Surveillance active (cancers à faible risque)
Option de référence pour les cancers ISUP 1, PSA < 10, stade T1c-T2a. Le patient est suivi régulièrement (PSA tous les 6 mois, IRM annuelle, biopsies de contrôle à 1 an puis tous les 2-3 ans) sans traitement immédiat. 50 % des patients éligibles restent en surveillance active à 10 ans sans jamais avoir besoin de traitement. En cas de progression, un traitement curatif est proposé.
Prostatectomie radicale (chirurgie)
- Chirurgie robotique (Da Vinci) : devenue le standard en France (> 80 % des prostatectomies). Avantages : précision du geste, préservation des bandelettes neurovasculaires (érection), récupération plus rapide. Durée : 2-3 heures, hospitalisation 2-3 jours.

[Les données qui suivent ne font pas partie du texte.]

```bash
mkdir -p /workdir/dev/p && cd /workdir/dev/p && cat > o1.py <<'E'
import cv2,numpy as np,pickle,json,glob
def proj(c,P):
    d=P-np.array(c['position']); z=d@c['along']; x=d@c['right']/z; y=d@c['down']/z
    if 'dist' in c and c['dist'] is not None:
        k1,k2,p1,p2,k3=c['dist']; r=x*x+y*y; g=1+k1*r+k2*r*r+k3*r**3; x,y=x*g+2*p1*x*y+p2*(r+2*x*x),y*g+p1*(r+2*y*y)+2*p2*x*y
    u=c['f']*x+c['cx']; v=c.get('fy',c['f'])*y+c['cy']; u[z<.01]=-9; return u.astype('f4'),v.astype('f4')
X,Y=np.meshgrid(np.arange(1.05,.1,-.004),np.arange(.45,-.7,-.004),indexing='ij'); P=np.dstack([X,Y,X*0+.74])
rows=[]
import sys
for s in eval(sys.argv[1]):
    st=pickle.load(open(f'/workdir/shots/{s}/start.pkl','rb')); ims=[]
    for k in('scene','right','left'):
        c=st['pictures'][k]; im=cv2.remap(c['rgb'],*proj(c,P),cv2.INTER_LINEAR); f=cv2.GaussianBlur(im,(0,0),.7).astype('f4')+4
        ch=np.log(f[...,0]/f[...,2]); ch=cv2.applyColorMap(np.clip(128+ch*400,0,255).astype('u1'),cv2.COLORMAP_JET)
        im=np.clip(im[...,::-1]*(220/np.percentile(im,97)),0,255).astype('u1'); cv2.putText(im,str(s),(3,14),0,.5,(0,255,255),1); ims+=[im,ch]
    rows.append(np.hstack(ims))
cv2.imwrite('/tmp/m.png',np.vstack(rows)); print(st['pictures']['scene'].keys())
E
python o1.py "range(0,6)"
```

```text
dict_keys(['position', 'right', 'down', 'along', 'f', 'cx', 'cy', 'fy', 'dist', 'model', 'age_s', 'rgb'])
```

- Effets secondaires : incontinence urinaire transitoire (50 % à 3 mois, < 5 % à 12 mois avec rééducation), dysfonction érectile (30-70 % selon la préservation nerveuse et l'âge).
Radiothérapie
- Radiothérapie externe (IMRT/VMAT) : alternative à la chirurgie pour les cancers localisés. 5-8 semaines de traitement quotidien. Résultats carcinologiques équivalents à la chirurgie à 10 ans.
- Curiethérapie : implantation de grains radioactifs directement dans la prostate. Réservée aux cancers à faible risque. Hospitalisation de 24-48h.
- Effets secondaires : troubles urinaires irritatifs (40 %), troubles rectaux (15 %), dysfonction érectile progressive (30-50 % à 5 ans).
Hormonothérapie et traitements du cancer avancé
- Hormonothérapie (agonistes/antagonistes de la LH-RH) : traitement de référence du cancer métastatique. Suppression de la testostérone. Effets secondaires : bouffées de chaleur, prise de poids, ostéoporose, risque cardiovasculaire.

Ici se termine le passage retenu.